An important part of Bearden’s study involved the use of polygenic data for neuropsychiatric conditions. Unlike other neurological conditions such as Huntington’s disease which are caused by a single gene mutation, there are often hundreds or even thousands of different genetic variants associated with mental illnesses.
Polygenic factors are used to summarize the combined effect of a large number of genetic variants to estimate an individual’s risk of developing a disorder.
Bearden and his team used polygenic data for schizophrenia and neurodevelopmental disorders derived from large existing datasets and applied them to a dataset from participants in the ABCD study.
A limitation of using currently available polygenic data is that they rely heavily on genetic information from people with European ancestry, which limits the applicability of the study to non-European people, Bearden said. he said. Advances in genetic studies in other parts of the world will help correct these deficiencies, Bearden said.
“In a few years we will have better polygenic data. That will be a huge advance,” Bearden said.
Regarding these genetic and psychological research issues
Author: Is Houston
Source: UCLA
Contact: Will Houston – UCLA
Image: Image credited to Neuroscience News
Basic research: Road closed.
“Genetic influences on psychotic symptoms in adolescence” by Carrie Bearden et al. Nature Mental Health
Summary
The influence of attentional genetics on psychotic symptomatology in adolescence
Attention deficit disorder is one of the primary causes of schizophrenia. In this longitudinal cohort study, we examine the relationships between cognitive and neuropsychiatric polygenic scores (PGSs), psychosis-spectrum symptoms and attention-related phenotypes in adolescence (ABCD; n= 11,855; mean baseline age 9.93 ± 0.6).
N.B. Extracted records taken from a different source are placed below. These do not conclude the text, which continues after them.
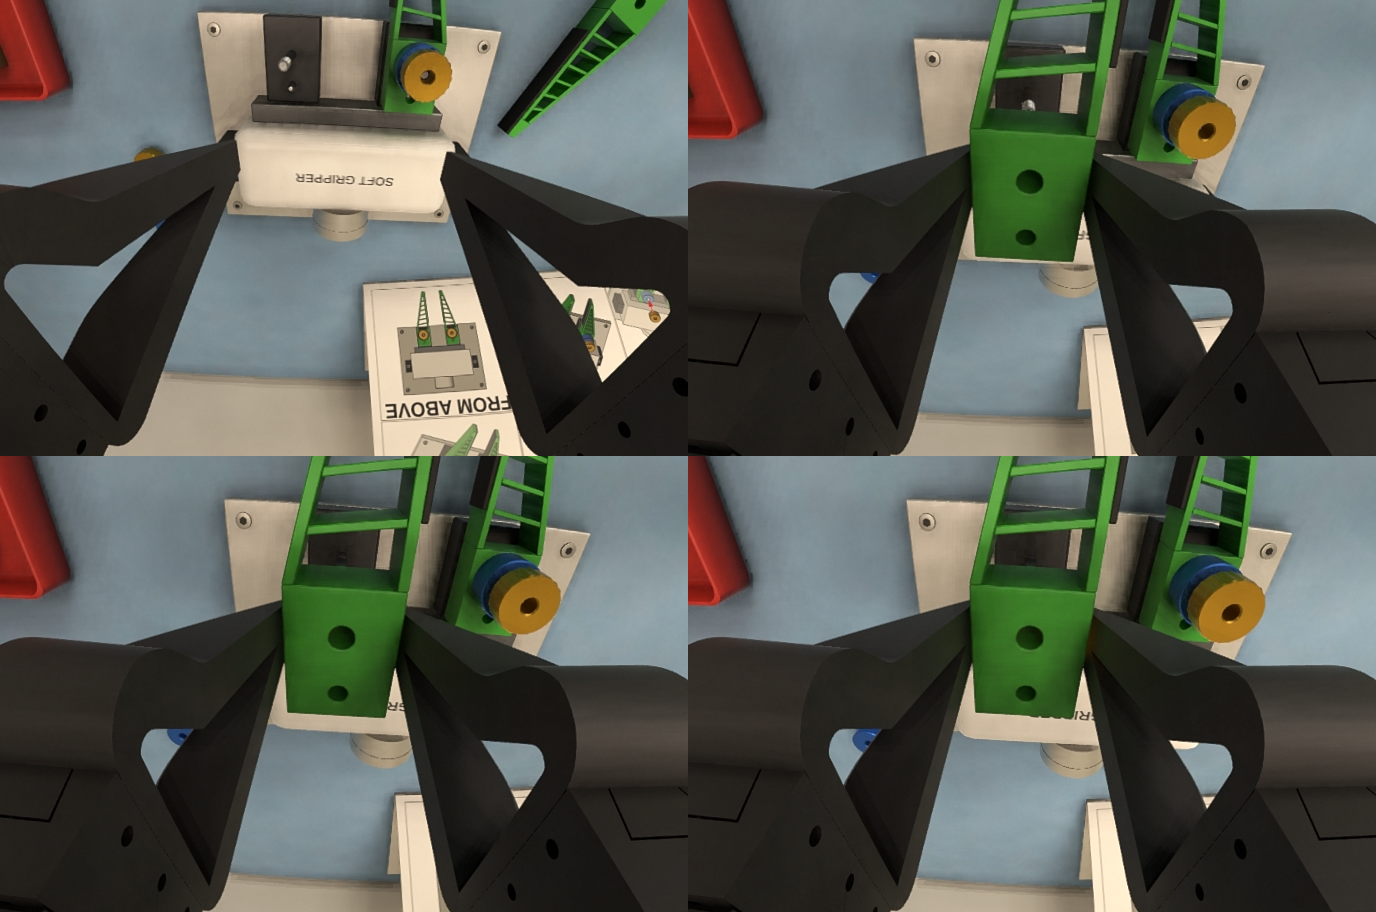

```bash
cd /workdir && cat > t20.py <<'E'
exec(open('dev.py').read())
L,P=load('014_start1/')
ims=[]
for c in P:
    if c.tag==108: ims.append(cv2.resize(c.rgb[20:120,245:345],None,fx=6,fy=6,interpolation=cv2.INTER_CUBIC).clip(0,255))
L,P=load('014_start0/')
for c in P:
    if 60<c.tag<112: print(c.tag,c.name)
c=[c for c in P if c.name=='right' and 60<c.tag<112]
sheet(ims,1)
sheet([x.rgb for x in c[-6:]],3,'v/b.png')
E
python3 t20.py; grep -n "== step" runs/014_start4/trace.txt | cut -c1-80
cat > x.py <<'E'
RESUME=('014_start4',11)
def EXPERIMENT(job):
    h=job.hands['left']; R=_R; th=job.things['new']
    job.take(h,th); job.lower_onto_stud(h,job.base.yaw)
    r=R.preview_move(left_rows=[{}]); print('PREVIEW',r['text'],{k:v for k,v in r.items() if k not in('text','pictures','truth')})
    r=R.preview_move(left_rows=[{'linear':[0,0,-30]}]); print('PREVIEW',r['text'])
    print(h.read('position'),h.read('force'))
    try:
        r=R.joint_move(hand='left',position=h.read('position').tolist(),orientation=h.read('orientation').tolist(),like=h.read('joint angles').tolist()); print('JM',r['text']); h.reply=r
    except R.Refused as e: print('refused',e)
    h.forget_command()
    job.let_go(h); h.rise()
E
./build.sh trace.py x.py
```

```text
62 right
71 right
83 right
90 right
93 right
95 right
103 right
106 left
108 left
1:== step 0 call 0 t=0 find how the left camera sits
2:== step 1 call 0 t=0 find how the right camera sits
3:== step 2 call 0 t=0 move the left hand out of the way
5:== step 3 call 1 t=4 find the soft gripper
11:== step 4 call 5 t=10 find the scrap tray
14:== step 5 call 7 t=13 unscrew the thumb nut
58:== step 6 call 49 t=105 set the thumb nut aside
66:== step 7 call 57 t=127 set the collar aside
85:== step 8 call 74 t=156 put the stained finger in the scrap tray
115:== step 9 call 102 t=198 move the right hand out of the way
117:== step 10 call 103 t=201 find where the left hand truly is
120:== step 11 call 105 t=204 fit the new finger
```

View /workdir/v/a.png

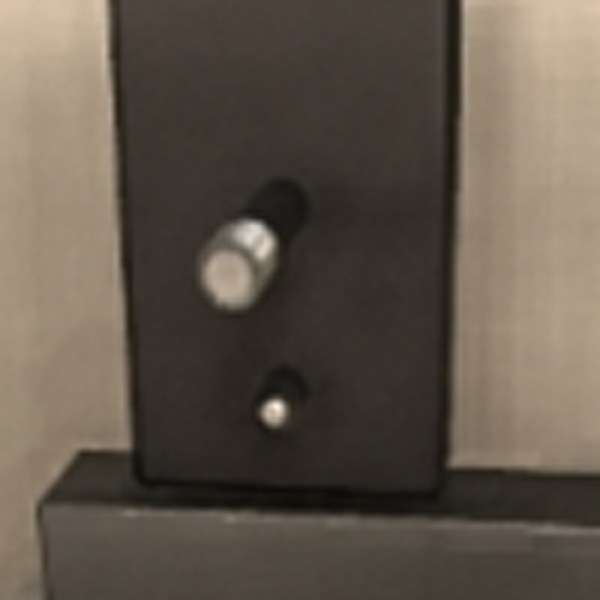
Across three two-year follow-ups, significant differences in attention and altered functional coordination were associated with greater severity of psychotic-like experiences (PLEs). In youth of European descent, neuropsychiatric and cognitive PGS were associated with greater severity of PLE (R2= 0.026–0.035) and a significant difference in attention (R2= 0.100–0.109).
Specifically, the effect of broad neurodevelopmental PGS on PLEs weakened over time, whereas schizophrenia PGS did not. A significant difference in the relationship between most PGSs and PLEs, explaining 4-16% of these associations.
Finally, PGSs encoded by developmental coexpression modules were significantly associated with PLE severity, although the effect size was larger for genome-wide PGSs.
Findings implicate a broad neurodevelopmental role in the pathophysiology of psychosis-spectrum symptomatology in adolescence; differences in care may relate to different types of risk and symptoms.